I needed a bath. Not a shower. I needed to work out some muscle kinks and the best way for that to happen traditionally was to fire up the bathtub, get it as hot as allowed and dump in two fingers of Radox Muscle Relaxant Bath Soak. Grab my reading glasses and Kindle and luxuriate away those things that have contrived to tense me up. I have loved hot baths for all of the life that I can remember. No cold baths, not even in the hottest of summers. No, I liked it hot. 110 degrees Fahrenheit. 112 if I could get away with it.

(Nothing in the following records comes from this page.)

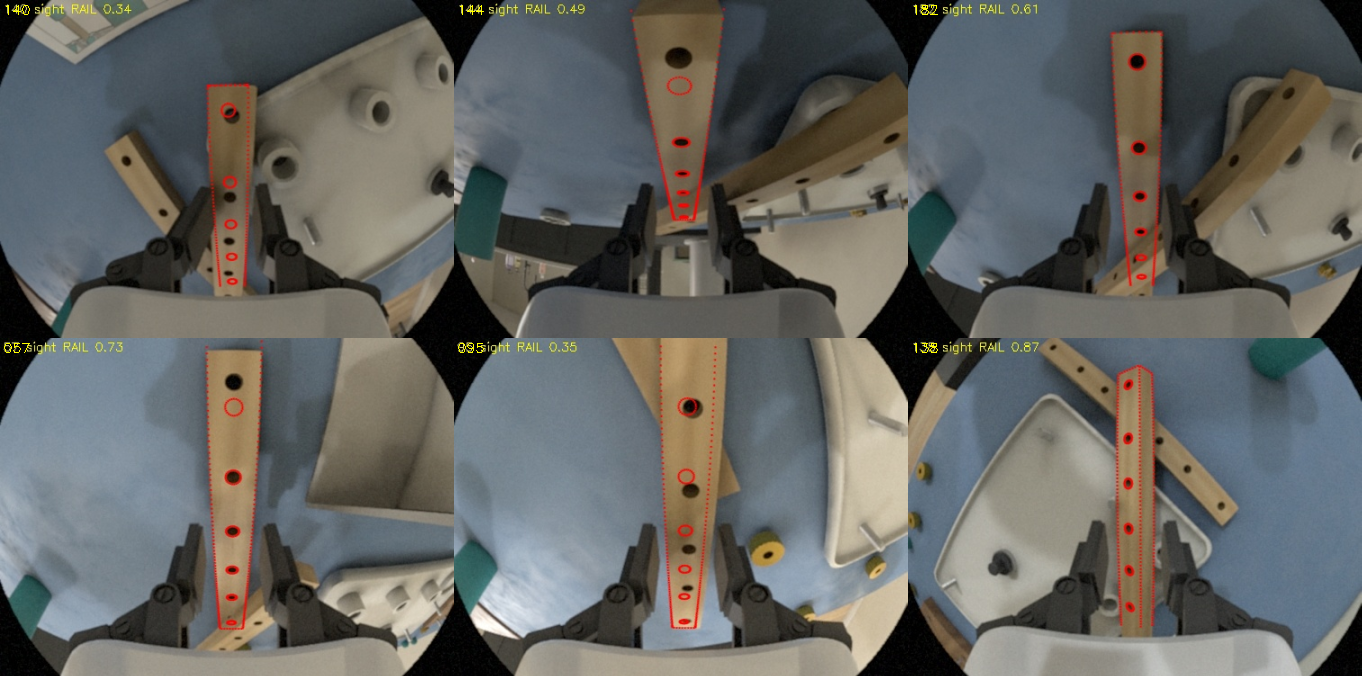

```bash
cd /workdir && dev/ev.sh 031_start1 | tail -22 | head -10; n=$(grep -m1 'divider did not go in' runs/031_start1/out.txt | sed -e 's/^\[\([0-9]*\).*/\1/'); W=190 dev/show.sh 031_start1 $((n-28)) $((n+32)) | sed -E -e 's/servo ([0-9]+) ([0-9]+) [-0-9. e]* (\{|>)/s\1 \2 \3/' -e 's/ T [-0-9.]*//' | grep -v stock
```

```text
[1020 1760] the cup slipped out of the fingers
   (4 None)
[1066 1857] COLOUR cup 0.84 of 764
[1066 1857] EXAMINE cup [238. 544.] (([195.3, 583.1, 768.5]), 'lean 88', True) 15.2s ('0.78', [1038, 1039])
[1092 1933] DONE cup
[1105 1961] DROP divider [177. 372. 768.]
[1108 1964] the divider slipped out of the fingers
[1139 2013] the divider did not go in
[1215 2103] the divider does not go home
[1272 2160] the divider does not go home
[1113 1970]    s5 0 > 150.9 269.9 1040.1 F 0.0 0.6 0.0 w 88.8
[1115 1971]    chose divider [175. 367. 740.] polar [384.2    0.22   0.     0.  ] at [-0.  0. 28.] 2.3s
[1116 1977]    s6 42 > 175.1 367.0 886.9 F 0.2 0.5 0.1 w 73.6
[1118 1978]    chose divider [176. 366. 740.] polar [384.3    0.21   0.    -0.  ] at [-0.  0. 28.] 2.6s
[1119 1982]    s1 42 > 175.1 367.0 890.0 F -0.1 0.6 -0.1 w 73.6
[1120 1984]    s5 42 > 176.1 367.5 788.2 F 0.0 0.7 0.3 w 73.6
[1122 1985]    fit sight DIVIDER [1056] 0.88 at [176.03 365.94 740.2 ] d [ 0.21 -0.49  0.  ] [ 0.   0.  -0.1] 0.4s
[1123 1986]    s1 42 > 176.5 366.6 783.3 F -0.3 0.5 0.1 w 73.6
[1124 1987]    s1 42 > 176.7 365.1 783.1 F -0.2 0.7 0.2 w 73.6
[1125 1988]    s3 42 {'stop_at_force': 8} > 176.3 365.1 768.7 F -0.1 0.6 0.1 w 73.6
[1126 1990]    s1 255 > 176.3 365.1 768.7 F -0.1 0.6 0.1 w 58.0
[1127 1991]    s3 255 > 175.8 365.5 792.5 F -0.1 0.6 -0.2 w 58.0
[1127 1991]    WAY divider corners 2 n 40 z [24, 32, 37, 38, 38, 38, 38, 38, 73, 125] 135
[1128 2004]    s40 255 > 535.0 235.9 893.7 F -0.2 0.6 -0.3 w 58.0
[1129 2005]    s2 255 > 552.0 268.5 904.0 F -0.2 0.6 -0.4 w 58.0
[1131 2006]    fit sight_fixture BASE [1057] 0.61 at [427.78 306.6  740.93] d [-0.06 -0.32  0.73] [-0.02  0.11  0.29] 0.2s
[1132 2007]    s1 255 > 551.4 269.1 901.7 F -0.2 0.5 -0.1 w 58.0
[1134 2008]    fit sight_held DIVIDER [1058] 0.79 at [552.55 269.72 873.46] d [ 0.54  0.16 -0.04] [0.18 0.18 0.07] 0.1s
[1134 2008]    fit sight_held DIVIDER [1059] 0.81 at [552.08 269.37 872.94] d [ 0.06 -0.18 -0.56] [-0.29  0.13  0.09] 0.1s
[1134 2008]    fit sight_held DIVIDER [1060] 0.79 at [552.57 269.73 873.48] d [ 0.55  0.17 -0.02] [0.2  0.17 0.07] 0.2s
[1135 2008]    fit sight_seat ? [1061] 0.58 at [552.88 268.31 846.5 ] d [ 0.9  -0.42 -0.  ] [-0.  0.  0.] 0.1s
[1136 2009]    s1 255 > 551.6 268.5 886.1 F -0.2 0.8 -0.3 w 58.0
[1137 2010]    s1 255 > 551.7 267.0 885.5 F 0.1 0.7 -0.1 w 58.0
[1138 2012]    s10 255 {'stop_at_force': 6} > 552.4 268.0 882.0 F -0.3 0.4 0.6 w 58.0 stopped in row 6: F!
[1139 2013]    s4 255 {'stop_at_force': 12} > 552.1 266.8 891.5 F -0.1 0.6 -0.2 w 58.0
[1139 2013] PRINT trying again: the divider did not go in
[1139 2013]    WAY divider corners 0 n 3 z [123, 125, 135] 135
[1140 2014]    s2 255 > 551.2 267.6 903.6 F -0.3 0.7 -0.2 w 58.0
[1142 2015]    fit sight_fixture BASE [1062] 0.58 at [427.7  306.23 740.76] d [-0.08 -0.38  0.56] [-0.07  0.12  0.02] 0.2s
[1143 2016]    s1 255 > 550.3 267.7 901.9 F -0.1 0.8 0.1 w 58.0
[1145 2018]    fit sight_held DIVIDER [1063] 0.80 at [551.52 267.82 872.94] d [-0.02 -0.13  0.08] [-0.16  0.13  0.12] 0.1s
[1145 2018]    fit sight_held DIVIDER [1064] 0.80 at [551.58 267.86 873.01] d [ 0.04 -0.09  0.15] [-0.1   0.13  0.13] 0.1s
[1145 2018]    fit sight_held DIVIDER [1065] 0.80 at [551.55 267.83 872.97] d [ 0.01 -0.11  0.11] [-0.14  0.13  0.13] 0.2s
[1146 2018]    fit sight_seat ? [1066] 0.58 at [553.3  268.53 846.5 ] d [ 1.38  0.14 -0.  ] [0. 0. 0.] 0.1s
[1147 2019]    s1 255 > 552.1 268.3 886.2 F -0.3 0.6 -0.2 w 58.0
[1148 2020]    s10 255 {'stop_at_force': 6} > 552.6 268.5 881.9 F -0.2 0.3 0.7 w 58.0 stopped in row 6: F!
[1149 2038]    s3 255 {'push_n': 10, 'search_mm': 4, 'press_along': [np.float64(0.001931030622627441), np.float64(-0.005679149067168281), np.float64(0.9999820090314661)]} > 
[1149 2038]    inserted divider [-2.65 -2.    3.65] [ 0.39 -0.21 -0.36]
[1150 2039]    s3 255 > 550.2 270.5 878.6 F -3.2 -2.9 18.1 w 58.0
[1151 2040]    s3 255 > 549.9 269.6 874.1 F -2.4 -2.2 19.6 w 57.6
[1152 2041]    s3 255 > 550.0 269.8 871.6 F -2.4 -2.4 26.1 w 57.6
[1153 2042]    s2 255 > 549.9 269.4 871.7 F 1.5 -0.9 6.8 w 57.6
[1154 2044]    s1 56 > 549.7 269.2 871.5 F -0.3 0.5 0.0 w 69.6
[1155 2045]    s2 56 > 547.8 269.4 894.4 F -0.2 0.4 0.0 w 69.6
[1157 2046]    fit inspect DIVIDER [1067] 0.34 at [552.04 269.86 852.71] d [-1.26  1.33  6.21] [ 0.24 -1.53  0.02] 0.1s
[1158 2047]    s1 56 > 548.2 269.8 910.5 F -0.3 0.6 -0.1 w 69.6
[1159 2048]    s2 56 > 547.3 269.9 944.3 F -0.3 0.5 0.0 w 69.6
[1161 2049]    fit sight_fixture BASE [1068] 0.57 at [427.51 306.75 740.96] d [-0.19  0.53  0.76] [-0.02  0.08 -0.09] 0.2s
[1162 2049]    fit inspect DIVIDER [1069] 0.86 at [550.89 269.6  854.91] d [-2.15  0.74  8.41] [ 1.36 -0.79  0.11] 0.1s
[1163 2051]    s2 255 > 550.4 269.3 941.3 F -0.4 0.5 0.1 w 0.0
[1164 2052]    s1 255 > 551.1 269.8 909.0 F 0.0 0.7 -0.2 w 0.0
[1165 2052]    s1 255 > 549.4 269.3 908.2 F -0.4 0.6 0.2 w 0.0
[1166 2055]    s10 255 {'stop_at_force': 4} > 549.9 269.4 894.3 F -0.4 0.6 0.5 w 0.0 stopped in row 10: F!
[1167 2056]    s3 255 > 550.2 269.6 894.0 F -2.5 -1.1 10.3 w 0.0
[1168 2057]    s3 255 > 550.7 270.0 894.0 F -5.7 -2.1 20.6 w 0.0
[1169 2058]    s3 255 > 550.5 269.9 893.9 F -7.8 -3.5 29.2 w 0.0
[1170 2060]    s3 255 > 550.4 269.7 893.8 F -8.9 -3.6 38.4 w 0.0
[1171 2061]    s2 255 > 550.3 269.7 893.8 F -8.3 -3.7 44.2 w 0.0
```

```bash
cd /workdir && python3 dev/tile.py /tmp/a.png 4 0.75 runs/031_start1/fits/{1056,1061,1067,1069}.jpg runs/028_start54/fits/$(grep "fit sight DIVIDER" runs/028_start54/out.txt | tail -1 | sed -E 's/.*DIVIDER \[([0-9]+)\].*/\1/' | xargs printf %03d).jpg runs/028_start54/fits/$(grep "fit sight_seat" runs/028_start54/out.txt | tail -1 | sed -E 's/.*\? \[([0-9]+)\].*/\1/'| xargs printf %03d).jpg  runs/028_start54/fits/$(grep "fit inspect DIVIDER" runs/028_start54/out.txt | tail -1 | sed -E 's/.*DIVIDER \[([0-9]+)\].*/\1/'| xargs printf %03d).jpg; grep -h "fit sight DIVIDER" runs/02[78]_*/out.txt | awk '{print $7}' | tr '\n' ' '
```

But then Doc V doused me with cold water. My medical problems ... COMPLETELY self-created, were not conducive to hot baths. First I was downgraded to 108 but managed to scald myself Easter of seven years ago. Because I have Diabetes Type 2 (Darwin's proof of Natural Selection) and the resulting Diabetic Neuropathy. I didn't realize I was scalding myself. My nerve endings below the shin are dead, shut down in permanently on mode ... as in permanently indicating pain. You learn to ignore it as best you can. Man is not meant to do that. Pain is nature's way of saying STOP DOING THAT!

And of course, the dying nerve ends just didn't get to the shin and declare the campaign of war on my body finished. No, the campaign continues. I haven't been able to crawl on my hands and knees for more than a body length in two decades. For the last decade, the pain of merely kneeling is indescribably painful. If a baby spotted me two body lengths and I was more than ten feet away from the child's mother, the race wouldn't be close. The kid would leave me in the dust.

I'll throw in one more gotcha. My left shoulder, the one nearest escape from the bathtub, is shot. I fractured it a couple of decades ago, surfing down the stairs (involuntarily). Drove the forearm up into my shoulder socket and made a mess of it. Developed bursitis, which the odd horse-sized needle of cortisone would alleviate. Finally managed to fray my rotator cuff enough to give me several options, NONE of which was cortisone, the boogey man of diabetics. Does something awful to your blood sugar levels. I could pay (and yes, even here in Canada, non-essential surgery is not free) and have various things done to my shoulder. I could even get the Diabetic's Version of Cortisone, again at a price I couldn't afford (and eat ... for a year). Or I could suffer. You can guess which I chose. So, a bum shoulder for the big fat guy sitting in the drained bathtub wondering how he was going to get out of the damned thing.

It was only last Hallowe'en that I'd found myself stuck in the reclined chair I spend most evenings in. I was tipped back 30 degrees and bounded on both sides by tables stacked with unhelpful things. And the power was off. In the dark. For more than a half-hour, I was calm and considering ways to doze off again. Then nature's call arrived and I was faced with a need to escape the chair. I thought that fifteen minutes was as bad as it could get. I was wrong. Although I did protect myself against its re-occurrence with an uninterruptible power supply the next day.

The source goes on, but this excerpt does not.